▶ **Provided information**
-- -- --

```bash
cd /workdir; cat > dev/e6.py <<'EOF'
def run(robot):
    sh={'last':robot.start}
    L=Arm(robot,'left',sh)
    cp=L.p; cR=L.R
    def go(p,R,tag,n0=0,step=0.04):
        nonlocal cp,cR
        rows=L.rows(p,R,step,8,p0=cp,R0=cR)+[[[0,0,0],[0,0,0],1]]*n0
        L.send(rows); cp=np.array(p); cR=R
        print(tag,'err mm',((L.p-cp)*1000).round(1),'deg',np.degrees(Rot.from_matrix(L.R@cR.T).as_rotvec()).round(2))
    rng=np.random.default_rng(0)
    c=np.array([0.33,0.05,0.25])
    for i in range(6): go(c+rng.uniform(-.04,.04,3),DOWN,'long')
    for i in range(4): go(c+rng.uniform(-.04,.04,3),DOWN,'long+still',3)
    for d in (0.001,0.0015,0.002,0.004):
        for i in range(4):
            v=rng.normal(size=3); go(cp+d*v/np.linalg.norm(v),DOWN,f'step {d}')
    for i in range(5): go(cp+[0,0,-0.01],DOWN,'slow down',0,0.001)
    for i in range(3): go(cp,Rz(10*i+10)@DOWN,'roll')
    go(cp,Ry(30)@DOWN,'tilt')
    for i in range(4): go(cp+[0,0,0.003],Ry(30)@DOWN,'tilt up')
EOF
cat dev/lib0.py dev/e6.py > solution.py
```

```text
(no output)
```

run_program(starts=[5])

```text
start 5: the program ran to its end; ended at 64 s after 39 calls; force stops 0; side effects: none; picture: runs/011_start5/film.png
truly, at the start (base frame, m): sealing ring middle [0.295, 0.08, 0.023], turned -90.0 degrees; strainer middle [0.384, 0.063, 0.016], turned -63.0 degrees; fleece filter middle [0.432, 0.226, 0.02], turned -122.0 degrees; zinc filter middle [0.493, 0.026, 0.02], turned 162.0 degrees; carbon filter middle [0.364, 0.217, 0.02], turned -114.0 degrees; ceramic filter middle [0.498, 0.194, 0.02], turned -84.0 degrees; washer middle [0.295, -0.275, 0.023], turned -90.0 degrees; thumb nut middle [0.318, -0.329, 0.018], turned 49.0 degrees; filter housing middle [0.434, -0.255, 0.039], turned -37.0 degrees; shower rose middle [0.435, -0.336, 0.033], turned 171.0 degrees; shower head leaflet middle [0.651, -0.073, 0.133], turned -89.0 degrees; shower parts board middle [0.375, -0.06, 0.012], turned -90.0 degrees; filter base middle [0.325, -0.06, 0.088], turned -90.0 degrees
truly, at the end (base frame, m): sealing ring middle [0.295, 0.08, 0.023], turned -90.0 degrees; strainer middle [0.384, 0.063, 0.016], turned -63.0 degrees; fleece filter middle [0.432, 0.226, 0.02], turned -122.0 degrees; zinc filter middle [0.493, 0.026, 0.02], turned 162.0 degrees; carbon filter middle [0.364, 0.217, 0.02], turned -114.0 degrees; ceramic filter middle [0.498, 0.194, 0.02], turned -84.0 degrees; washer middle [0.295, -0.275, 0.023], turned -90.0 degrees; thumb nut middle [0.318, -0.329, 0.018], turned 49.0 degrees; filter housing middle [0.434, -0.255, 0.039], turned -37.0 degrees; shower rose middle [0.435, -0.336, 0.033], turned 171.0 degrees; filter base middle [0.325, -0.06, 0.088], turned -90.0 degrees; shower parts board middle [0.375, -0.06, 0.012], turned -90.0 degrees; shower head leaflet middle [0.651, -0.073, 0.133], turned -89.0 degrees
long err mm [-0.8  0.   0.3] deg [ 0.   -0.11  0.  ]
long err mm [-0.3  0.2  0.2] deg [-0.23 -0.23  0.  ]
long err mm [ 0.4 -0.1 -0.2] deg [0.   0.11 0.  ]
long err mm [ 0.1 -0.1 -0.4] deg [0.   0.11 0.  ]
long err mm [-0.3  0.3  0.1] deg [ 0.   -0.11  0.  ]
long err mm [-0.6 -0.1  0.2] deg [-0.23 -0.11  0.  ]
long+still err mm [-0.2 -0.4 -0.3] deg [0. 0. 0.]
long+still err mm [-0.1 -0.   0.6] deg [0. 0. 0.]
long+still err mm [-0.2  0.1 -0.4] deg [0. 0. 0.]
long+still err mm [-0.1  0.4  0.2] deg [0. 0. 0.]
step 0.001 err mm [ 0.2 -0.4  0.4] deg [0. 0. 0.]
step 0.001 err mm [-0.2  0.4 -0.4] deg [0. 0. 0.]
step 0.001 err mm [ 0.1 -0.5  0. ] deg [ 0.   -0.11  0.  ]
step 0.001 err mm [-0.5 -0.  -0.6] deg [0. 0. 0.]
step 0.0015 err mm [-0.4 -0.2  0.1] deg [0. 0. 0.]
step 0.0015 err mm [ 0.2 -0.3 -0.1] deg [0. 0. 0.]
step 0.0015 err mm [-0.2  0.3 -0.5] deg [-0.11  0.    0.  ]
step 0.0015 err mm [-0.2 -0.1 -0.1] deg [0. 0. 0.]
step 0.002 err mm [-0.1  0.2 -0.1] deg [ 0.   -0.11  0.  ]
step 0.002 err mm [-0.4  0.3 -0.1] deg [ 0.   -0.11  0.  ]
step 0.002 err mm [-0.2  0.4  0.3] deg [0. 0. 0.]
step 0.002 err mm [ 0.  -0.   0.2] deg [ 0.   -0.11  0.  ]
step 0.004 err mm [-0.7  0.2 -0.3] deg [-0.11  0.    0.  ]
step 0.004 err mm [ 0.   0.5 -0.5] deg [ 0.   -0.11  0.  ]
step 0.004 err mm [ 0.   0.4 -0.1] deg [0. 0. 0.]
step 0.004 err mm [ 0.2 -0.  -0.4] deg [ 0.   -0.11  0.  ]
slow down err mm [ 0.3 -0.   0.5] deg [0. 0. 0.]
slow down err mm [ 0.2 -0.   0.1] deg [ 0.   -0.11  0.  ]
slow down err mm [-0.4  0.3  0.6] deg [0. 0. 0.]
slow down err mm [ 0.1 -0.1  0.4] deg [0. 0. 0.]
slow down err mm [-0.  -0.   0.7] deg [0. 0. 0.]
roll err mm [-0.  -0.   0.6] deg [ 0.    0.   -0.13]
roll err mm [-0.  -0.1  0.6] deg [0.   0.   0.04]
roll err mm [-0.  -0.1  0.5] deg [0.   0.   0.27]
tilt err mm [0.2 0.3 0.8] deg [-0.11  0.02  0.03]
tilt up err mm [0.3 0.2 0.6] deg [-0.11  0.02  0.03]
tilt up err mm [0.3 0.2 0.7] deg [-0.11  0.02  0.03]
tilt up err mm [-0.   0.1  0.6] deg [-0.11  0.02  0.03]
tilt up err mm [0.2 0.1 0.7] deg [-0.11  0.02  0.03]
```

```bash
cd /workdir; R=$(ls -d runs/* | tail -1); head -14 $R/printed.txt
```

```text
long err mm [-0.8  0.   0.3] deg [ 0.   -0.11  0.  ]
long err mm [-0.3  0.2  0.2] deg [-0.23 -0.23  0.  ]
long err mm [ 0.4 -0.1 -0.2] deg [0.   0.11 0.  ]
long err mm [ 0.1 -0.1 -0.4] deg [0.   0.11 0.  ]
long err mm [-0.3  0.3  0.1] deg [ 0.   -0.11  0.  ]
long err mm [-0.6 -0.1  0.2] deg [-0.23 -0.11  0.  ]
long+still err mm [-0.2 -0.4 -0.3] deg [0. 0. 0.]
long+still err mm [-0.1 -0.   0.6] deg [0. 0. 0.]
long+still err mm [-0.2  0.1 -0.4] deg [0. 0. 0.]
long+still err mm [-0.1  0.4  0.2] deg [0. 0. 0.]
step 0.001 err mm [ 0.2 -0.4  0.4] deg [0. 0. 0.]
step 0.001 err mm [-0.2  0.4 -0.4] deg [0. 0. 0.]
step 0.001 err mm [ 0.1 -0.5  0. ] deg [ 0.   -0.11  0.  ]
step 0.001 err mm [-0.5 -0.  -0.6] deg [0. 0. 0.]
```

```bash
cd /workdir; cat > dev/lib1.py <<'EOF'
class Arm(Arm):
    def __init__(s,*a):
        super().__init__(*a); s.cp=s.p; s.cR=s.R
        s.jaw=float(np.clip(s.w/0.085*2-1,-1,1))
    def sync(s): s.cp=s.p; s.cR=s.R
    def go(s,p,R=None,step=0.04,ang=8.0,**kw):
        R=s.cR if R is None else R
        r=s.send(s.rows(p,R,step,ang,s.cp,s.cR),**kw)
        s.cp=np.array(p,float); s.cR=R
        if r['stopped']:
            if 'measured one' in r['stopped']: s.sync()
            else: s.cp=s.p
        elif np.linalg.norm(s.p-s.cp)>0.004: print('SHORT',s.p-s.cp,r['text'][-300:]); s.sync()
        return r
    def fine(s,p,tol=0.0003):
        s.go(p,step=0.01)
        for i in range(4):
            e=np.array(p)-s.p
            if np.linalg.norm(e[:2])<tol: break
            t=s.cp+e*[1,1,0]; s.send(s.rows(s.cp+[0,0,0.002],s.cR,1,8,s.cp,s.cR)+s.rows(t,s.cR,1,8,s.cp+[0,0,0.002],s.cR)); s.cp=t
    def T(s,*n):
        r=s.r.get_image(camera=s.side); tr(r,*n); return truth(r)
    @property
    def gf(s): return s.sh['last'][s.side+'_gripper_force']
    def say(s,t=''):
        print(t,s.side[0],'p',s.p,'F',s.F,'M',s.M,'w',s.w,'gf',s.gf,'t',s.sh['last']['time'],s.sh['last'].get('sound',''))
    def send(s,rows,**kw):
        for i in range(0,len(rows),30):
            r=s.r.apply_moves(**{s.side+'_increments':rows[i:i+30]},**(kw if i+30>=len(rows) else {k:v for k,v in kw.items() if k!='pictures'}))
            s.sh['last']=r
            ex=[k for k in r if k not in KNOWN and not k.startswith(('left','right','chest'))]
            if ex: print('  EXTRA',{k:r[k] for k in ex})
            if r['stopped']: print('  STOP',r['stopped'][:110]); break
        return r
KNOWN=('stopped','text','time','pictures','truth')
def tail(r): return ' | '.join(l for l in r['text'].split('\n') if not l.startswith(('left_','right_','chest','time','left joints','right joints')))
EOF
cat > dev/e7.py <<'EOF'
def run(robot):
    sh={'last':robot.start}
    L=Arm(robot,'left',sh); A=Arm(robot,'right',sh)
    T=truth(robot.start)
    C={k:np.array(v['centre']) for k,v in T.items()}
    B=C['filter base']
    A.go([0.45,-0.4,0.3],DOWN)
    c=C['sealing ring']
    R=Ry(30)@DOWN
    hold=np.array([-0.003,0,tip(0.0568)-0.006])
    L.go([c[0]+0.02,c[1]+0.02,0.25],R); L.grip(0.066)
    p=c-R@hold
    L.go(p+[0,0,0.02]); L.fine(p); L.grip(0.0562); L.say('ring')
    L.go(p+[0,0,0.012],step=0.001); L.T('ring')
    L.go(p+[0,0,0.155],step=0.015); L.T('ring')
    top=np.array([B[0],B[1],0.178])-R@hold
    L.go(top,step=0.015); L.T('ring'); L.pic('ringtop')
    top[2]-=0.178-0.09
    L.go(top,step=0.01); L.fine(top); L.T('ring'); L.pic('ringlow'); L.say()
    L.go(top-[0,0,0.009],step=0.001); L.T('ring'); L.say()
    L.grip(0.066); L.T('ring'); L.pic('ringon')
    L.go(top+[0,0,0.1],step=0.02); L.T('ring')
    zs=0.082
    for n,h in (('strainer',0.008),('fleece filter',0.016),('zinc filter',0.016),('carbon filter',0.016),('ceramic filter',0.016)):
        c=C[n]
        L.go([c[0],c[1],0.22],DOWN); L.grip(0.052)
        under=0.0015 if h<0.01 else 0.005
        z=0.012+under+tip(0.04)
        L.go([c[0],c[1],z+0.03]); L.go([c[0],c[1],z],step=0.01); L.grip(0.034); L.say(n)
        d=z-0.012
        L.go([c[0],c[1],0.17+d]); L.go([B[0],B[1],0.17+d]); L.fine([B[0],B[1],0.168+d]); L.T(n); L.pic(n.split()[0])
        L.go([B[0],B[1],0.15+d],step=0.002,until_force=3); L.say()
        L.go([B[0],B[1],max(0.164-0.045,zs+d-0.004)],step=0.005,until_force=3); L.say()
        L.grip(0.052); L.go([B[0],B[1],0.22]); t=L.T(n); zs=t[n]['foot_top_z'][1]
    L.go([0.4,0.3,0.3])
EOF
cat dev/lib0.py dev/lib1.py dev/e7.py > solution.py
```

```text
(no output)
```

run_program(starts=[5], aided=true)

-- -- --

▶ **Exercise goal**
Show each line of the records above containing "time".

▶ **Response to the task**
        print(t,s.side[0],'p',s.p,'F',s.F,'M',s.M,'w',s.w,'gf',s.gf,'t',s.sh['last']['time'],s.sh['last'].get('sound',''))
KNOWN=('stopped','text','time','pictures','truth')
def tail(r): return ' | '.join(l for l in r['text'].split('\n') if not l.startswith(('left_','right_','chest','time','left joints','right joints')))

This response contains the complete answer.